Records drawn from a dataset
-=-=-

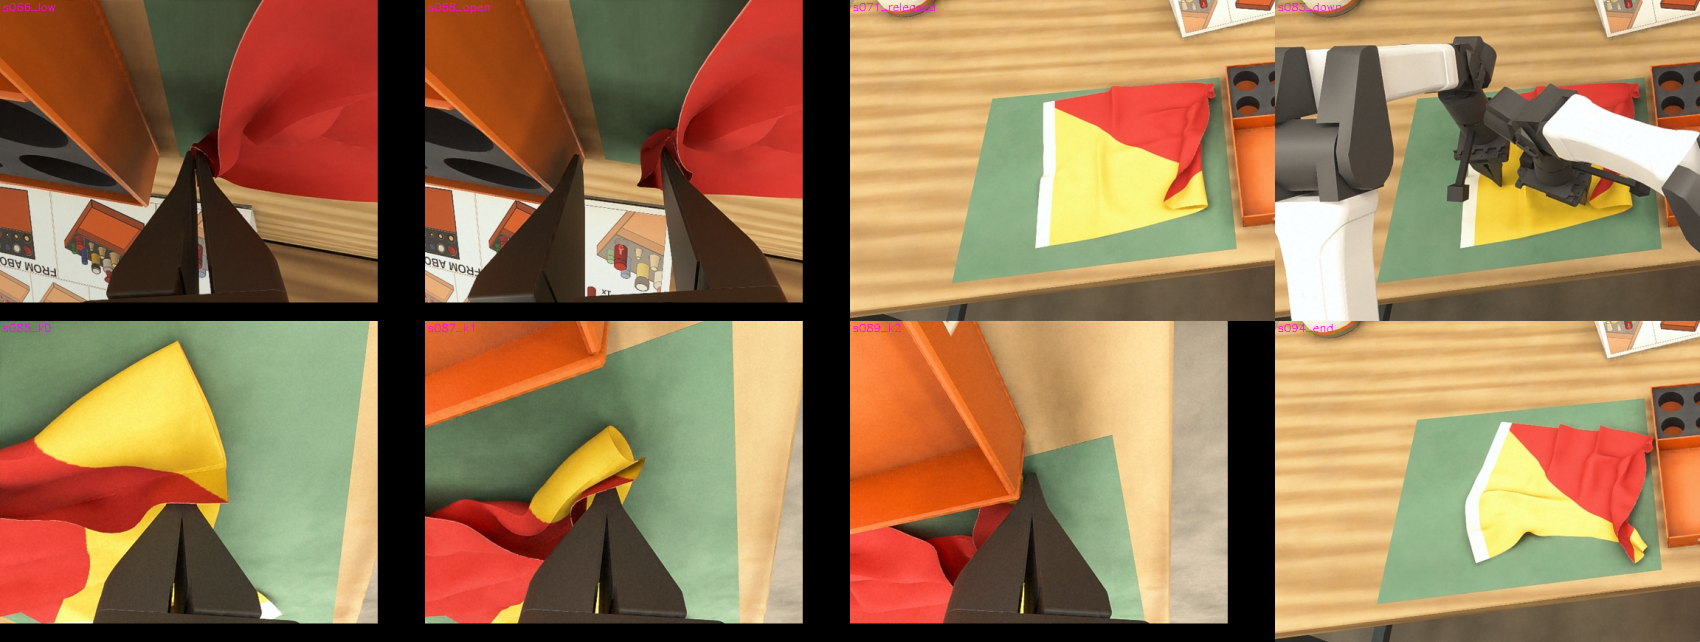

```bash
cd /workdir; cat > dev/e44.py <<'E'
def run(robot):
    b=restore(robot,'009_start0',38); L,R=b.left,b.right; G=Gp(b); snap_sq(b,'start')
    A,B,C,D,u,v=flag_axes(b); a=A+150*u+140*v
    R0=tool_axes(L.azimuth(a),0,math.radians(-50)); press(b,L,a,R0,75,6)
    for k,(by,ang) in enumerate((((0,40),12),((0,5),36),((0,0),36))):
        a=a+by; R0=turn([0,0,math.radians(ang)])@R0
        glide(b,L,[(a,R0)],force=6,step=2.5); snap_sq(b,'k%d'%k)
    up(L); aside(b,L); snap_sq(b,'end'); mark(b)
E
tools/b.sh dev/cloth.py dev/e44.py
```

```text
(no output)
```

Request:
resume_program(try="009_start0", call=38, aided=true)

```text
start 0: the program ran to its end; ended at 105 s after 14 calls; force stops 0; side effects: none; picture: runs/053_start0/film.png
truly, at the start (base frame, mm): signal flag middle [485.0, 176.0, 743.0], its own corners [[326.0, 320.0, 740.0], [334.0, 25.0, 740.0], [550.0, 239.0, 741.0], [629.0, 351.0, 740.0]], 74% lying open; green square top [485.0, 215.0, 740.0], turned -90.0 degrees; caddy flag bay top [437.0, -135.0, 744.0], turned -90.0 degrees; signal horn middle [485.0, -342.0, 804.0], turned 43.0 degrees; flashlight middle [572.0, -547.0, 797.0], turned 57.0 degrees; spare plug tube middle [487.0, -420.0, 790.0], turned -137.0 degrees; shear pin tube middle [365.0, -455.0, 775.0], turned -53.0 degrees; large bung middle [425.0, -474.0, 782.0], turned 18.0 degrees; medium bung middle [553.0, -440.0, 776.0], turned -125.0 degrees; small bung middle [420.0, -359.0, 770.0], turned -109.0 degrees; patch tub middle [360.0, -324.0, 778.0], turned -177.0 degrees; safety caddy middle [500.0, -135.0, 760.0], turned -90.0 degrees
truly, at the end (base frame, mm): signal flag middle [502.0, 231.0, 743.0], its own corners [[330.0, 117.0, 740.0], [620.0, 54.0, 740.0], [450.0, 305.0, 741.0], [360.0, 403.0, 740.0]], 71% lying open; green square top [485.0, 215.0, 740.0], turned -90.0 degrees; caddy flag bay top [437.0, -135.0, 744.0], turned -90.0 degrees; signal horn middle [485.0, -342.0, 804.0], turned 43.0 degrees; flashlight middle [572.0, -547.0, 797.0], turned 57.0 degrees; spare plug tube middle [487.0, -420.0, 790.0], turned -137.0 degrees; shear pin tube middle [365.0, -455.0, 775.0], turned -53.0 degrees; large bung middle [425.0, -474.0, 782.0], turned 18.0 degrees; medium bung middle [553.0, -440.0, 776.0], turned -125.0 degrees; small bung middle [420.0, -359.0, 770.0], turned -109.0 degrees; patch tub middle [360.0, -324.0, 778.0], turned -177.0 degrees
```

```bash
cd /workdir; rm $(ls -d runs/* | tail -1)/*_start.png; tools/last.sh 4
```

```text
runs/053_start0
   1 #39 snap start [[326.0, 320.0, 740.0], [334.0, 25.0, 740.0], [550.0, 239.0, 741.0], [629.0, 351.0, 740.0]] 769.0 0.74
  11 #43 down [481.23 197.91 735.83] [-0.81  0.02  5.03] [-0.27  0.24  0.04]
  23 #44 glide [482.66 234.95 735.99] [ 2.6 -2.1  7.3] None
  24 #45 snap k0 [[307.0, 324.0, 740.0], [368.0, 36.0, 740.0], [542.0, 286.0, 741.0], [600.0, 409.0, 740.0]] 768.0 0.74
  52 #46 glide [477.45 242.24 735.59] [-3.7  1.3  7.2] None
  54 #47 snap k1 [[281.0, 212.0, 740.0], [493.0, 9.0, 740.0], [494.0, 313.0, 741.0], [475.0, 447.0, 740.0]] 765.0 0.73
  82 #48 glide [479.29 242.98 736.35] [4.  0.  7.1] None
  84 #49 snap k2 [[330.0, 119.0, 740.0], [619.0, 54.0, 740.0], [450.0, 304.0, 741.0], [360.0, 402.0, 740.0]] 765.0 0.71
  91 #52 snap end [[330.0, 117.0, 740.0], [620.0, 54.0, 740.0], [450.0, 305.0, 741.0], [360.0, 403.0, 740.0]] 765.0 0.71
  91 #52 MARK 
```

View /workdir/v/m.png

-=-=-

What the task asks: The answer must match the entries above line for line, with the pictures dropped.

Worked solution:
```bash
cd /workdir; cat > dev/e44.py <<'E'
def run(robot):
    b=restore(robot,'009_start0',38); L,R=b.left,b.right; G=Gp(b); snap_sq(b,'start')
    A,B,C,D,u,v=flag_axes(b); a=A+150*u+140*v
    R0=tool_axes(L.azimuth(a),0,math.radians(-50)); press(b,L,a,R0,75,6)
    for k,(by,ang) in enumerate((((0,40),12),((0,5),36),((0,0),36))):
        a=a+by; R0=turn([0,0,math.radians(ang)])@R0
        glide(b,L,[(a,R0)],force=6,step=2.5); snap_sq(b,'k%d'%k)
    up(L); aside(b,L); snap_sq(b,'end'); mark(b)
E
tools/b.sh dev/cloth.py dev/e44.py
```

```text
(no output)
```

Request:
resume_program(try="009_start0", call=38, aided=true)

```text
start 0: the program ran to its end; ended at 105 s after 14 calls; force stops 0; side effects: none; picture: runs/053_start0/film.png
truly, at the start (base frame, mm): signal flag middle [485.0, 176.0, 743.0], its own corners [[326.0, 320.0, 740.0], [334.0, 25.0, 740.0], [550.0, 239.0, 741.0], [629.0, 351.0, 740.0]], 74% lying open; green square top [485.0, 215.0, 740.0], turned -90.0 degrees; caddy flag bay top [437.0, -135.0, 744.0], turned -90.0 degrees; signal horn middle [485.0, -342.0, 804.0], turned 43.0 degrees; flashlight middle [572.0, -547.0, 797.0], turned 57.0 degrees; spare plug tube middle [487.0, -420.0, 790.0], turned -137.0 degrees; shear pin tube middle [365.0, -455.0, 775.0], turned -53.0 degrees; large bung middle [425.0, -474.0, 782.0], turned 18.0 degrees; medium bung middle [553.0, -440.0, 776.0], turned -125.0 degrees; small bung middle [420.0, -359.0, 770.0], turned -109.0 degrees; patch tub middle [360.0, -324.0, 778.0], turned -177.0 degrees; safety caddy middle [500.0, -135.0, 760.0], turned -90.0 degrees
truly, at the end (base frame, mm): signal flag middle [502.0, 231.0, 743.0], its own corners [[330.0, 117.0, 740.0], [620.0, 54.0, 740.0], [450.0, 305.0, 741.0], [360.0, 403.0, 740.0]], 71% lying open; green square top [485.0, 215.0, 740.0], turned -90.0 degrees; caddy flag bay top [437.0, -135.0, 744.0], turned -90.0 degrees; signal horn middle [485.0, -342.0, 804.0], turned 43.0 degrees; flashlight middle [572.0, -547.0, 797.0], turned 57.0 degrees; spare plug tube middle [487.0, -420.0, 790.0], turned -137.0 degrees; shear pin tube middle [365.0, -455.0, 775.0], turned -53.0 degrees; large bung middle [425.0, -474.0, 782.0], turned 18.0 degrees; medium bung middle [553.0, -440.0, 776.0], turned -125.0 degrees; small bung middle [420.0, -359.0, 770.0], turned -109.0 degrees; patch tub middle [360.0, -324.0, 778.0], turned -177.0 degrees
```

```bash
cd /workdir; rm $(ls -d runs/* | tail -1)/*_start.png; tools/last.sh 4
```

```text
runs/053_start0
   1 #39 snap start [[326.0, 320.0, 740.0], [334.0, 25.0, 740.0], [550.0, 239.0, 741.0], [629.0, 351.0, 740.0]] 769.0 0.74
  11 #43 down [481.23 197.91 735.83] [-0.81  0.02  5.03] [-0.27  0.24  0.04]
  23 #44 glide [482.66 234.95 735.99] [ 2.6 -2.1  7.3] None
  24 #45 snap k0 [[307.0, 324.0, 740.0], [368.0, 36.0, 740.0], [542.0, 286.0, 741.0], [600.0, 409.0, 740.0]] 768.0 0.74
  52 #46 glide [477.45 242.24 735.59] [-3.7  1.3  7.2] None
  54 #47 snap k1 [[281.0, 212.0, 740.0], [493.0, 9.0, 740.0], [494.0, 313.0, 741.0], [475.0, 447.0, 740.0]] 765.0 0.73
  82 #48 glide [479.29 242.98 736.35] [4.  0.  7.1] None
  84 #49 snap k2 [[330.0, 119.0, 740.0], [619.0, 54.0, 740.0], [450.0, 304.0, 741.0], [360.0, 402.0, 740.0]] 765.0 0.71
  91 #52 snap end [[330.0, 117.0, 740.0], [620.0, 54.0, 740.0], [450.0, 305.0, 741.0], [360.0, 403.0, 740.0]] 765.0 0.71
  91 #52 MARK 
```

View /workdir/v/m.png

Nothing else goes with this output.